As per the latest RBI data, term deposit rates were broadly flat mom in May 2019 at 6.9% (up 15 bps y-o-y). Term deposit rates had seen strong upward movement from November 2017 to March 2018 by 20 bps to 6.7% but were flat thereafter with a marginal 15 bps rise until September 2018 to 6.8% and additional 10 bps over 3QFY19.

Wholesale deposit cost (as measured by CD rates) was flat mom in July 2019 after declining by 45bps in 1QFY20. Average term deposit rates are broadly similar to term deposit rates (1-2 years) offered by most banks today; slightly lower than rates offered by SFBs.
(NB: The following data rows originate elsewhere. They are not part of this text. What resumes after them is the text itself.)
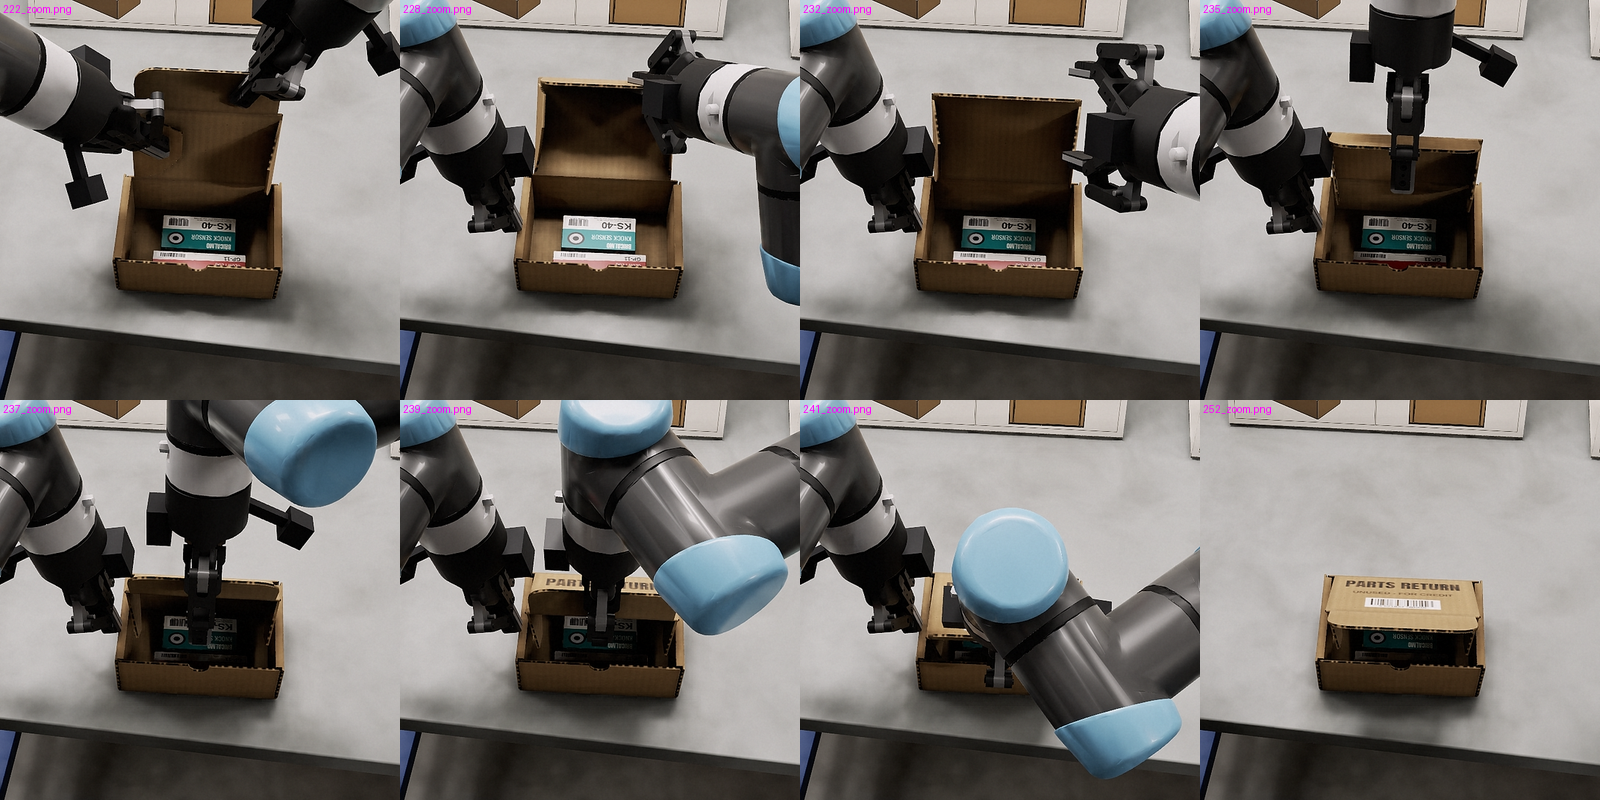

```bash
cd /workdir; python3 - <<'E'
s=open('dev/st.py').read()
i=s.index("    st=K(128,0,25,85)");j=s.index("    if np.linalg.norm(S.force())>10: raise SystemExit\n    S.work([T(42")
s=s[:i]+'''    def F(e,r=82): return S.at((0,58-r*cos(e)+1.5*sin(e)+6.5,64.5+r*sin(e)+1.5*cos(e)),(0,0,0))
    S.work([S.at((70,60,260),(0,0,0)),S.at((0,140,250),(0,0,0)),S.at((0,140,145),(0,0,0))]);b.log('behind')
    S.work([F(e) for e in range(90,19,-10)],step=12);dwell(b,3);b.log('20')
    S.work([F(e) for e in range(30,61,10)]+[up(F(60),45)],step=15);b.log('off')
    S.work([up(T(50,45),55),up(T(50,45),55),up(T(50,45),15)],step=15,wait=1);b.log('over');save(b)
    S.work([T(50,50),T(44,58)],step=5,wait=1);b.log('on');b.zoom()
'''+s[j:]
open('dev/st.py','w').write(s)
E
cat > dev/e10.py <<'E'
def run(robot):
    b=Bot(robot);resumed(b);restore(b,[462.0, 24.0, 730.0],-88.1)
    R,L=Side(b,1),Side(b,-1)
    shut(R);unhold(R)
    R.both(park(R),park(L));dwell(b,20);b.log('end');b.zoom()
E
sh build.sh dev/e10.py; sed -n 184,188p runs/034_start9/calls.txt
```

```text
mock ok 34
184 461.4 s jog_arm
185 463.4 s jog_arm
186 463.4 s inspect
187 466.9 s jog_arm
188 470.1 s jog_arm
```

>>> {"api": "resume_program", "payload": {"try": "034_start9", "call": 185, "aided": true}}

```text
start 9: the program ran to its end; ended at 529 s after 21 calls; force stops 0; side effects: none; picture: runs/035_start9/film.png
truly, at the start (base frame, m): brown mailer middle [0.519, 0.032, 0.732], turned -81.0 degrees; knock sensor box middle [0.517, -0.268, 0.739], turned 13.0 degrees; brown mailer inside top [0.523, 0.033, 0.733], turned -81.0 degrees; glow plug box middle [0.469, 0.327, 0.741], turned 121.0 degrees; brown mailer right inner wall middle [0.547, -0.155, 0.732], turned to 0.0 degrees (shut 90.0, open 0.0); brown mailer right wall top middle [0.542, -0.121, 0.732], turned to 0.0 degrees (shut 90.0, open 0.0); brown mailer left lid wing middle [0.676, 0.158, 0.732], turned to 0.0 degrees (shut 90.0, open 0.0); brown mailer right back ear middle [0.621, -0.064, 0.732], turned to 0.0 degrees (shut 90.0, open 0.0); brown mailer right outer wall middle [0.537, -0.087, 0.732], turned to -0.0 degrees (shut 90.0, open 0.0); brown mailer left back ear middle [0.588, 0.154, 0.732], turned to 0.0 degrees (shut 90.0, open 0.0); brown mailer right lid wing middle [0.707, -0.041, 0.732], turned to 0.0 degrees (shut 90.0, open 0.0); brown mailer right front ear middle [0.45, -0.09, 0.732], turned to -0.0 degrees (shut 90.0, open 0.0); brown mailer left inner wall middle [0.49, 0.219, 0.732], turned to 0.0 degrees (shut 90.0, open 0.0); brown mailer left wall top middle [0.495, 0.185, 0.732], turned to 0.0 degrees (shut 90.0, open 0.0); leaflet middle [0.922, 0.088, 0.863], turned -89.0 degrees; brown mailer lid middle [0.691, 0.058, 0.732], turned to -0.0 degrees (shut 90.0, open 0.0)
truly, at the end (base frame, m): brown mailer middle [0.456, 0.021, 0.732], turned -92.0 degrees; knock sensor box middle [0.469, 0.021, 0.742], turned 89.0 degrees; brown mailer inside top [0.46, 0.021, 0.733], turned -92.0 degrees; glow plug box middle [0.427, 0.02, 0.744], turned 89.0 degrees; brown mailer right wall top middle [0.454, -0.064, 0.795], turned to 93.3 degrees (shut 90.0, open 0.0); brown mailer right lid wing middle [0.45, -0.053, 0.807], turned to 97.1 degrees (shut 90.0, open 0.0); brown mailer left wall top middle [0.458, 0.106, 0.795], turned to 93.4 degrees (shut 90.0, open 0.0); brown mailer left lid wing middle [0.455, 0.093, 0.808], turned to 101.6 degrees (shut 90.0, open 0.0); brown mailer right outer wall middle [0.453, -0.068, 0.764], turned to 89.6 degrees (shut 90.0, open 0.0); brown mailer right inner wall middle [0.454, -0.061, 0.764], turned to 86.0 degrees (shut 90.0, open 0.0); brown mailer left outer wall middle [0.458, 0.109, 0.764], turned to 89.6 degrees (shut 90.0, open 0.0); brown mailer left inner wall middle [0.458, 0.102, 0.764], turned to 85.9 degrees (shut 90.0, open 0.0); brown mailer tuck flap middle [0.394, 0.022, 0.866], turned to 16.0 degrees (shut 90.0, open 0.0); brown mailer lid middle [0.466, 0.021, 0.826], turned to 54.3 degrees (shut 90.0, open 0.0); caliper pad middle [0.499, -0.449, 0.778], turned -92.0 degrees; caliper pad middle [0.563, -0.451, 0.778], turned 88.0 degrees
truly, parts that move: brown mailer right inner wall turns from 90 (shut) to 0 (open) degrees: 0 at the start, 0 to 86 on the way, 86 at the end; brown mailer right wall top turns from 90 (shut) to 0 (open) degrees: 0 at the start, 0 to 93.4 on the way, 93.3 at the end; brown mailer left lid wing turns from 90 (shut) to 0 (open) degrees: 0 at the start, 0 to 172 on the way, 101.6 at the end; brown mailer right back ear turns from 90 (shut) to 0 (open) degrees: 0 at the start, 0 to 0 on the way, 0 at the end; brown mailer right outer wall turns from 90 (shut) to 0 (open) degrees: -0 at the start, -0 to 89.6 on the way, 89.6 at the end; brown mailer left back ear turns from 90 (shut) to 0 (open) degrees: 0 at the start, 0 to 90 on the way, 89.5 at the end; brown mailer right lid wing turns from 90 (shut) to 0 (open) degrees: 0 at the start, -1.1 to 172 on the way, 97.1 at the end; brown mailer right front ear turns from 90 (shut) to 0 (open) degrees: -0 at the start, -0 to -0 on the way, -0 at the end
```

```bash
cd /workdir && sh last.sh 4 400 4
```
Deposit rates have remained stable in recent times as banks have found it challenging to pass through rate cuts given their tight liquidity conditions.

With sticky deposit rates, the translation of repo cuts to loans is still not visible. Fresh lending rates increased 10 bps mom in May 2019 to 9.9%, suggesting there is still pricing power with banks as loan mix appears to be unchanged.

This was driven by 20 bps mom increase in fresh lending rates of private banks to 10.6% while it dropped 5 bps mom for PSU banks to 9.3%. Weighted average lending rates were flat mom (up 15 bps yoy) at 10.4%; broadly flat over the past nine months. Increase in MCLR rates slowed down in 4QFY19 post robust increase during May-September 2018 (Exhibits 4 and 5).

Some banks have decreased MCLR rates by 5-15 bps in March-May 2019. With deposit rates stable, a swift rise in MCLR rates is less likely. Additionally, focus will shift on rate of translation of decline in repo rates to lending yields.